Time Matters: A Novel Real-Time Long- and Short-term User Interest Model for Click-Through Rate Prediction
Abstract--Click-Through Rate (CTR) prediction is a core task in online personalization platform. A key step for CTR prediction is to learn accurate user representation to capture their interests. Generally, the interest expressed by a user is time-variant, i.e., a user activates different interests at different time. However, most previous CTR prediction methods overlook the correlation between the activated interest and the occurrence time, resulting in what they actually learn is the mixture of the interests expressed by the user at all time, rather than the real-time interest at the certain prediction time.

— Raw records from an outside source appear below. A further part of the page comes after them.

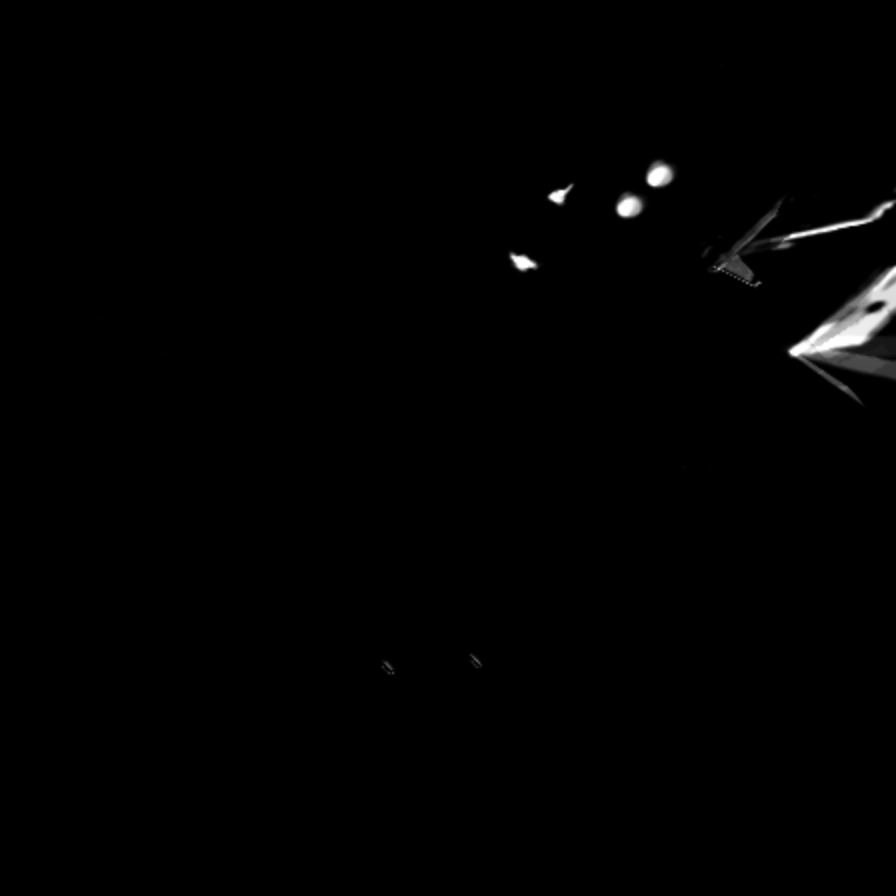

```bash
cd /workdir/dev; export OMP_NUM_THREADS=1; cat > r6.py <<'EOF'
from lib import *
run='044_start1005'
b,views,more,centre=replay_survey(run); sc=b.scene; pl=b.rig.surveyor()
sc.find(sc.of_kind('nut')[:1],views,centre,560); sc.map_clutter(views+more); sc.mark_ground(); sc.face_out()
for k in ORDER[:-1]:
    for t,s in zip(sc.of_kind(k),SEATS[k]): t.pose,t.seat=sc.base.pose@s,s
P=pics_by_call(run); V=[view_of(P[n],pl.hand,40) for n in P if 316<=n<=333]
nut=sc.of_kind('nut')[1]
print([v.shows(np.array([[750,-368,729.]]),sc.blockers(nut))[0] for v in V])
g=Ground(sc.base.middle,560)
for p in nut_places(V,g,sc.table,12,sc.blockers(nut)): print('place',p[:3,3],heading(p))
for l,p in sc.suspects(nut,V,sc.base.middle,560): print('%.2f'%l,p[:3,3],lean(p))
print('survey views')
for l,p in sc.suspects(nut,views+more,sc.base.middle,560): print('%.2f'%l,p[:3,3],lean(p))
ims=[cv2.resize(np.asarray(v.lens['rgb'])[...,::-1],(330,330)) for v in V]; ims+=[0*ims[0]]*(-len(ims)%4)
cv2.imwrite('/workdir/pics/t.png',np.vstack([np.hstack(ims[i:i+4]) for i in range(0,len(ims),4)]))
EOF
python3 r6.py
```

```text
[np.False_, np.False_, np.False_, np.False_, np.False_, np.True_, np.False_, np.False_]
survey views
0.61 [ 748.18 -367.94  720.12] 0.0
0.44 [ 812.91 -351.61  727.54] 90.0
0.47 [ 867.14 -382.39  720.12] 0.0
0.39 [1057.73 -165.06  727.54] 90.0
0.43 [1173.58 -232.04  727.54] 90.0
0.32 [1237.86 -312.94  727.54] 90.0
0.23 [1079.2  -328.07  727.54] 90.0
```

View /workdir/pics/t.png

T o capture the correlation between the activated interest and the occurrence time, in this paper we investigate users' interest evolution from the perspective of the whole time line and develop two regular patterns: periodic pattern and time-point pattern. Based on the two patterns, we propose a novel time-aware long-and short-term user interest modeling method to model users' dynamic interests at different time. Extensive experiments on public datasets as well as an industrial dataset verify the effectiveness of exploiting the two patterns and demonstrate the superiority of our proposed method compared with other state-of-the-art ones. Click-Through Rate (CTR) prediction plays an important role in today's online personalization platform (e.g., e-commerce, online advertising, recommender systems), whose goal is to accurately predict the probability of a user clicking a target item in certain context environments. Accurately modeling user interest is fundamental for CTR prediction task.